Monday, Jun. 15, 1953

Pause for Retrenchment

Two years ago, in a hopeful effort to modernize Brazil's patchwork economy, the U.S. and Brazil set up a joint commission in Rio to pass on rail, electric power, and other projects suitable for development loans. In the spacious cordiality of the hour, U.S. officials predicted that the joint commission's work would bring Brazil from $350 to $500 million in loans from the U.S. Export-Import Bank and the World Bank. Last week, with only $122 million in such loans granted, the U.S. prepared to wind up the commission and send its members home.

Though Brazilians had known about and even assented to the liquidation as long ago as last November, they protested loudly when they saw that the U.S. was quite serious about it. 'U.S. BREAKS ITS PROMISE OF ECONOMIC AID,' headlined Rio's Correio da Manha. Foreign Minister Joao Neves da Fontoura voiced official dismay. Some Brazilians even talked angrily of denouncing the mutual-defense pact with the U.S.

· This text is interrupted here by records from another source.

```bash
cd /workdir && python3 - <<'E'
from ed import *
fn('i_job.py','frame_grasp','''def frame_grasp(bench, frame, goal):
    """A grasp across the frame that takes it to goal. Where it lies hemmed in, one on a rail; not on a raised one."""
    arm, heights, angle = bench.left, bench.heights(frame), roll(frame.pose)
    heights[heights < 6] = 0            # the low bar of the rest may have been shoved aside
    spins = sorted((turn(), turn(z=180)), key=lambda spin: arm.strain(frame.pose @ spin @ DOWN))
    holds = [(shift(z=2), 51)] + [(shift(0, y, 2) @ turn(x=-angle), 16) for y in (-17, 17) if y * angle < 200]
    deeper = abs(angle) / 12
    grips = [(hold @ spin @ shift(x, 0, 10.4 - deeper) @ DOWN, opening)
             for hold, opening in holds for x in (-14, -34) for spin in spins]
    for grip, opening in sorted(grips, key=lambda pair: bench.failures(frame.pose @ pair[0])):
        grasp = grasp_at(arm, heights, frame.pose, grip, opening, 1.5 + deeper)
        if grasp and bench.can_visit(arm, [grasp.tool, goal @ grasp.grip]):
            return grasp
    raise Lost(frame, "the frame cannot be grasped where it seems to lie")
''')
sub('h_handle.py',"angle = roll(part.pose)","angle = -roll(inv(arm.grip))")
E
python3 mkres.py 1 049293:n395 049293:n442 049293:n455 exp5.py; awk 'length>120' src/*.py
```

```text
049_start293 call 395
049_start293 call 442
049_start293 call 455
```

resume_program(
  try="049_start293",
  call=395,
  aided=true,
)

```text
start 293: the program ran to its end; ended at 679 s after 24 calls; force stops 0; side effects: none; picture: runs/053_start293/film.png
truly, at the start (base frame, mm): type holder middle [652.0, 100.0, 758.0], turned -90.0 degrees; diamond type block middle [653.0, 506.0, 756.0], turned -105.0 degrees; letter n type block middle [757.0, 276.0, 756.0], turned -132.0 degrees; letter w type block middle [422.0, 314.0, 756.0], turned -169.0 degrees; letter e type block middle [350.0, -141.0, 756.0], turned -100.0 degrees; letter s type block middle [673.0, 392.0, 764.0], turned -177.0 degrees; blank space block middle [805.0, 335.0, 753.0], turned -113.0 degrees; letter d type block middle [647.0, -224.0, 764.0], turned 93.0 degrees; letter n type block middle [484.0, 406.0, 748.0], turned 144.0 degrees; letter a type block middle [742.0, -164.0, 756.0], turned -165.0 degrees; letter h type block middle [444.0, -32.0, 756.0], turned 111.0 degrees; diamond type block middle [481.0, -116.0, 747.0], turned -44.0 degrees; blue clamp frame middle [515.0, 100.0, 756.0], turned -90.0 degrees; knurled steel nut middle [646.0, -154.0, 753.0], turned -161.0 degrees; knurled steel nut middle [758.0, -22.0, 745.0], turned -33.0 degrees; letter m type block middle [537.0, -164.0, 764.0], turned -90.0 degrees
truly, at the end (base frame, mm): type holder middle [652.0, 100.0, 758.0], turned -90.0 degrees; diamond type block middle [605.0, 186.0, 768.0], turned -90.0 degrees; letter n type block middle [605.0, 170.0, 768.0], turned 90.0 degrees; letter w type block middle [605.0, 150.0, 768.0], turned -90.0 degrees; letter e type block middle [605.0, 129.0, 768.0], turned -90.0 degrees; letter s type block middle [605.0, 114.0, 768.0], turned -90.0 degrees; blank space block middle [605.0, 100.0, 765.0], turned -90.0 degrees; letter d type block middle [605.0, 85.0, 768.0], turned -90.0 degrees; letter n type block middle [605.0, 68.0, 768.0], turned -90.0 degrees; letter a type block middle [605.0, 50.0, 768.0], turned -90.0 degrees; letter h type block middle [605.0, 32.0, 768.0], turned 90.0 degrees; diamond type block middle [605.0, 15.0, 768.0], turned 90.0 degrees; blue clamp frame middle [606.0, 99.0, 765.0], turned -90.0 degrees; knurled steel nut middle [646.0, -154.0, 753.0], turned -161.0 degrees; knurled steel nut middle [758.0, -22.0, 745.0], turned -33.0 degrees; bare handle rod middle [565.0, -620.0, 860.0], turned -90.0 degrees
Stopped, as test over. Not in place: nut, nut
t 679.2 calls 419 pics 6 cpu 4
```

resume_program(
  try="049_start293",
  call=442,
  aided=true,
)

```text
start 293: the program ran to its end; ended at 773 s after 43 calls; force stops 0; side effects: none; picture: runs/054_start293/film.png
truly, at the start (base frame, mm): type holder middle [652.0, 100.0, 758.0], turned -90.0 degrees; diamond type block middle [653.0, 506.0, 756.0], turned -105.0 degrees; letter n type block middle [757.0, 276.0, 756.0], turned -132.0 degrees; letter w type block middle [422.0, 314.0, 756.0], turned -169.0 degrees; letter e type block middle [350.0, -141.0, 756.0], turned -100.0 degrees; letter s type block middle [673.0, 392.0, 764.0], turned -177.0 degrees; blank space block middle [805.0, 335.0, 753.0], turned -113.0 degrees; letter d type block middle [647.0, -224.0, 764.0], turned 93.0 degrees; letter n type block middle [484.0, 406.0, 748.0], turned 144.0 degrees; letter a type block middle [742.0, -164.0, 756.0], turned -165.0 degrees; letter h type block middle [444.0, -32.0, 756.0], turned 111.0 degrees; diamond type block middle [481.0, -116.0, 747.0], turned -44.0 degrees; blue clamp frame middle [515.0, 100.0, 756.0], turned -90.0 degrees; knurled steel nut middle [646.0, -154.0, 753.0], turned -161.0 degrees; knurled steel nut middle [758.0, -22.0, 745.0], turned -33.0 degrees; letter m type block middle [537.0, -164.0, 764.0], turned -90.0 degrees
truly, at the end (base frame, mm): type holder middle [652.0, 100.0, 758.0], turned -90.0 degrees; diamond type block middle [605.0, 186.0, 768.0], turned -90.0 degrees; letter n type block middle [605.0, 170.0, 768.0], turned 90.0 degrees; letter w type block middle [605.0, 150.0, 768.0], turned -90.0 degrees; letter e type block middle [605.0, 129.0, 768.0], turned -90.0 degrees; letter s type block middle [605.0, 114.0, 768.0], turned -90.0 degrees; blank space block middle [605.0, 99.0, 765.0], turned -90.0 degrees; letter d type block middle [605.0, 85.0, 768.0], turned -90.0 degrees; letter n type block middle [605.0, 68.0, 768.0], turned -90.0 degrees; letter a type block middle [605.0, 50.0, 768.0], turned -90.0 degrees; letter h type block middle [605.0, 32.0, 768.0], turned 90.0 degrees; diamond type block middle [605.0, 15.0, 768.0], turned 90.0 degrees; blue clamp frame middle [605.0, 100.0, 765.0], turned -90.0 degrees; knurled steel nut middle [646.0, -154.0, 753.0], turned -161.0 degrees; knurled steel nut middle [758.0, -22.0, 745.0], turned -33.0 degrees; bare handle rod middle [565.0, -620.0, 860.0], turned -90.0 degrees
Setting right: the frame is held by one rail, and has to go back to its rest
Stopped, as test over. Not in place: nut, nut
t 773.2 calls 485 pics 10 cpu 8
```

By week's end Washington had relented somewhat. Though most of the technicians were already heading for home, the U.S. agreed to prolong the life of the joint commission for another three or four months. Brazilian Ambassador Walther Moreira Salles also got word that another $48 million worth of electric-power loans would probably be granted before the end of June, and that the World Bank would open a special office in Rio to keep the bank up to date on the backlog of $226 million worth of pending loan projects after the commission folds.

Such concessions served to quiet Brazilian fears that the $300 million loan obtained last February to pay off dollar creditors might be lumped by the new U.S. Administration under the general heading of aid to Brazil, and thus used as an excuse to forget the rest of the joint commission's projects. They also helped make clear that, in the U.S. view, the basic question is not really whether Brazil should get development loans, but when. The Vargas administration would naturally like to start some badly needed projects right away. But Washington--notably the World Bank, which is supplanting the Export-Import Bank as the primary lending agency -- feels that Brazil must strengthen its currency, wipe out its trade deficit, and check credit inflation before it can take on any more debt, even for the worthiest of projects.